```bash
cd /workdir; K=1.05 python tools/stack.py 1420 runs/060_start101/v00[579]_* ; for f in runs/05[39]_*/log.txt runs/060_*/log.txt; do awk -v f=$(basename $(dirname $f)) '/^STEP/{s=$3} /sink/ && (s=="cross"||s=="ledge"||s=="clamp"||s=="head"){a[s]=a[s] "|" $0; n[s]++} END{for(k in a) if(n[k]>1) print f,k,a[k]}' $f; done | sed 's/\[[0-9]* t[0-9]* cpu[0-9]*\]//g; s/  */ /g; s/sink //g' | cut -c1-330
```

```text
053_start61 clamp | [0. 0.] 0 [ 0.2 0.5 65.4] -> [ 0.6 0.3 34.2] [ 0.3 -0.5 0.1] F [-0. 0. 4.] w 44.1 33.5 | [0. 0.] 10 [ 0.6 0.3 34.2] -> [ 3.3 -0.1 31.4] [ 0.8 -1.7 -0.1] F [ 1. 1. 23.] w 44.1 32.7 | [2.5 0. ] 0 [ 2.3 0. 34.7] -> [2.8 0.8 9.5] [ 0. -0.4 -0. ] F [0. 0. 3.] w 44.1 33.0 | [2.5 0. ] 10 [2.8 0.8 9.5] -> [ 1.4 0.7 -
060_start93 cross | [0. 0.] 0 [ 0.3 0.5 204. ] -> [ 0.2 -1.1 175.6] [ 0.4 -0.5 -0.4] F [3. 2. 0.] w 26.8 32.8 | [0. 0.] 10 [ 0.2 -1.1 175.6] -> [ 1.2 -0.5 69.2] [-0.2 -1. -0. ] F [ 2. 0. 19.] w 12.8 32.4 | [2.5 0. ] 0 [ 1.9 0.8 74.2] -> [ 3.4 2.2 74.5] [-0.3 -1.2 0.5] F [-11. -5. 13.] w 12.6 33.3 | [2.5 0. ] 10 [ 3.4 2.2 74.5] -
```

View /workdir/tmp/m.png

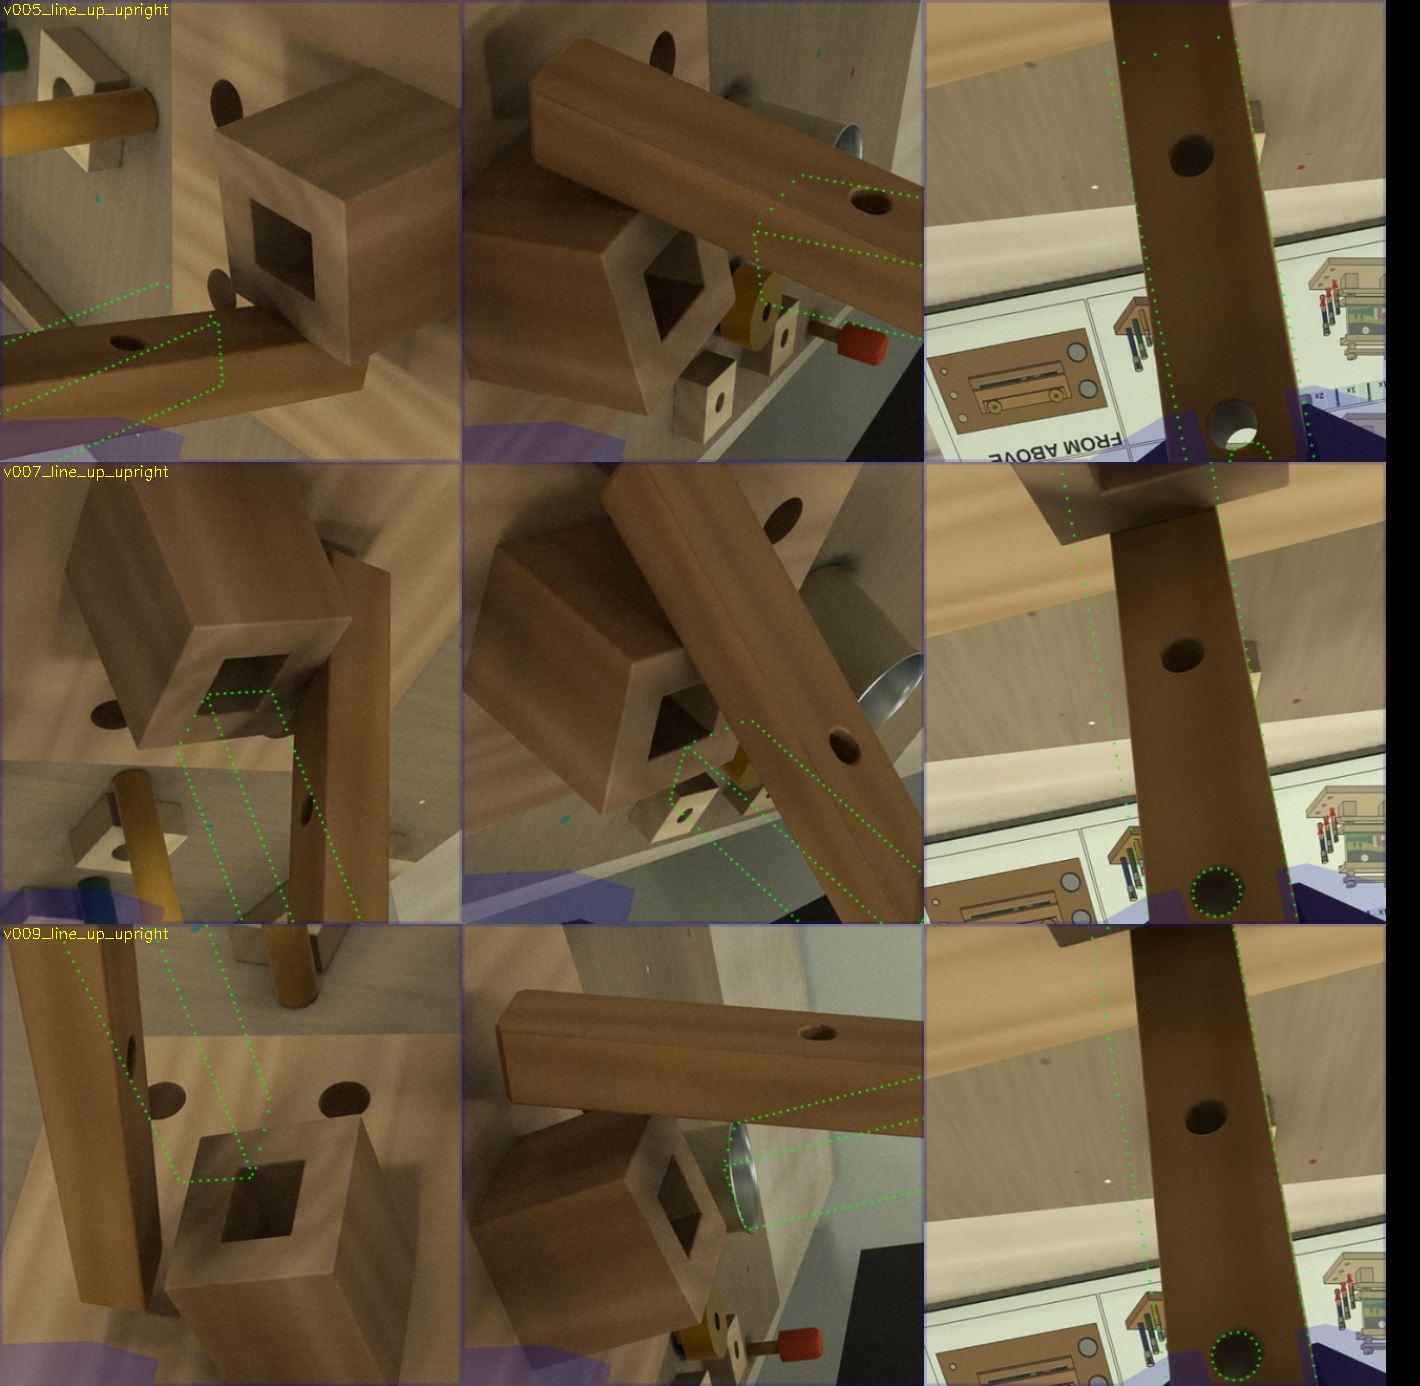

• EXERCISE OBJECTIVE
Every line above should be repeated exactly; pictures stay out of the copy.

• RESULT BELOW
```bash
cd /workdir; K=1.05 python tools/stack.py 1420 runs/060_start101/v00[579]_* ; for f in runs/05[39]_*/log.txt runs/060_*/log.txt; do awk -v f=$(basename $(dirname $f)) '/^STEP/{s=$3} /sink/ && (s=="cross"||s=="ledge"||s=="clamp"||s=="head"){a[s]=a[s] "|" $0; n[s]++} END{for(k in a) if(n[k]>1) print f,k,a[k]}' $f; done | sed 's/\[[0-9]* t[0-9]* cpu[0-9]*\]//g; s/  */ /g; s/sink //g' | cut -c1-330
```

```text
053_start61 clamp | [0. 0.] 0 [ 0.2 0.5 65.4] -> [ 0.6 0.3 34.2] [ 0.3 -0.5 0.1] F [-0. 0. 4.] w 44.1 33.5 | [0. 0.] 10 [ 0.6 0.3 34.2] -> [ 3.3 -0.1 31.4] [ 0.8 -1.7 -0.1] F [ 1. 1. 23.] w 44.1 32.7 | [2.5 0. ] 0 [ 2.3 0. 34.7] -> [2.8 0.8 9.5] [ 0. -0.4 -0. ] F [0. 0. 3.] w 44.1 33.0 | [2.5 0. ] 10 [2.8 0.8 9.5] -> [ 1.4 0.7 -
060_start93 cross | [0. 0.] 0 [ 0.3 0.5 204. ] -> [ 0.2 -1.1 175.6] [ 0.4 -0.5 -0.4] F [3. 2. 0.] w 26.8 32.8 | [0. 0.] 10 [ 0.2 -1.1 175.6] -> [ 1.2 -0.5 69.2] [-0.2 -1. -0. ] F [ 2. 0. 19.] w 12.8 32.4 | [2.5 0. ] 0 [ 1.9 0.8 74.2] -> [ 3.4 2.2 74.5] [-0.3 -1.2 0.5] F [-11. -5. 13.] w 12.6 33.3 | [2.5 0. ] 10 [ 3.4 2.2 74.5] -
```

View /workdir/tmp/m.png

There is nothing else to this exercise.